Top Trends for Mobile Advertising and Data Science in 2016

Mobile Advertising Trends Ad Age

Is it finally the year of mobile? We have been hearing this since the introduction of the smartphone years ago. The use of mobile devices as vehicles for content, communication and efficiency continues to grow as global smartphone penetration maintains double-digit growth for the near future.

Mobile is not a channel; it is a way of living. As a result, the data that can be derived, analyzed, matched and utilized for overall campaign and audience optimization is impressive — all from a single device.

As the year comes to a close, here are five top trends for mobile and data science for 2016:

1. Marketers begin adopting beacon proximity signals. Proximity signals — indicators of when users are close to a beacon or a sensor — will replace our current fascination with location signals derived from our mobile devices and GPS. Indoors, beacons can be more accurate than GPS, but devices and SDKs (software development kits) are still needed to pick up the broadcast signal coming from the beacon and transmit it to the cloud. This doesn’t mean that our reliance on GPS location signals for mobile marketing will suddenly divert to sensor data, yet. Advances in beacon technology and growth in marketer awareness will make it a solution that early adopters or new marketers will incorporate in their 2016 plans.

2. Mobile audience modeling and prospecting get more sophisticated. The ability to grow a brand’s audience will come from converting prospects rather than retargeting existing customers. Mobile audience models will get more sophisticated, and marketers will combine behavioral and geolocation signals to find new audiences on mobile devices. Currently, finding new audiences on mobile is limited to a “birds of a feather flock together” approach, using location data as the connection. New models will extend current desktop behavioral machine learning approaches to mobile by finding new brand audiences based on the web, app and place behaviors of existing audiences.

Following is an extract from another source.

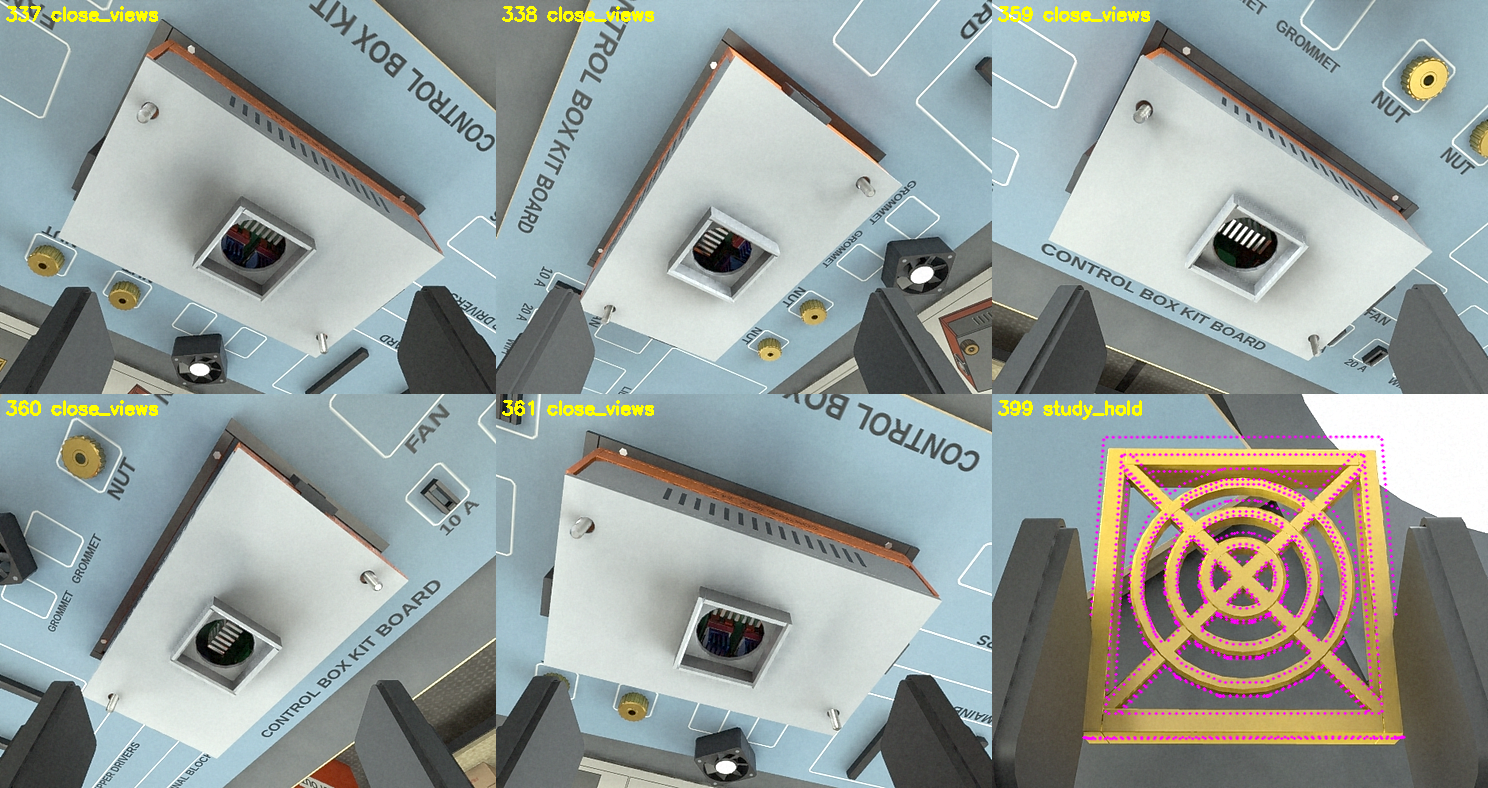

3. Advertisers dig into physical and emotional signals from wearables. The growth in wearables has played a huge role in changing the way we manage our health in 2015. This growth in “self data,” which includes physical and emotional signals, is just starting to be used for brand messaging and targeting. This data is also extending the ability of neuroscience market research to move beyond panels and studies to quantitative data that is captured in the moment. Marketers will need to keep in mind that we buy wearables because we want to know ourselves and not because we want advertising. We want recommendations for us — reminders for what we need to do, what we may have forgotten or a nudge to ensure we are staying healthy.

4. Creative agencies turn to data science to optimize campaigns. With the rise of ad blocking, the expected demise of the desktop banner ad and the growth in mobile video, creative — and specifically mobile creative — will be a big theme for 2016. Some say programmatic broke advertising, but programmatic data will allow for the use of current insights to inform creative execution. The use of data science to measure and optimize creative performance will grow, with current creative agencies looking to add data scientists to their roster, either in-house or through partnerships.

5. Cross-device marketing becomes even more prevalent. It’s not really about mobile as a silo anymore — it’s about using digital and physical data to reach your audiences wherever they are. Studies in 2015 have already shown that mobile should be not used alone and instead, when part of the overall media mix, enhances other digital and linear channels. The distinction between digital and linear channels will begin to blur by the end of 2016.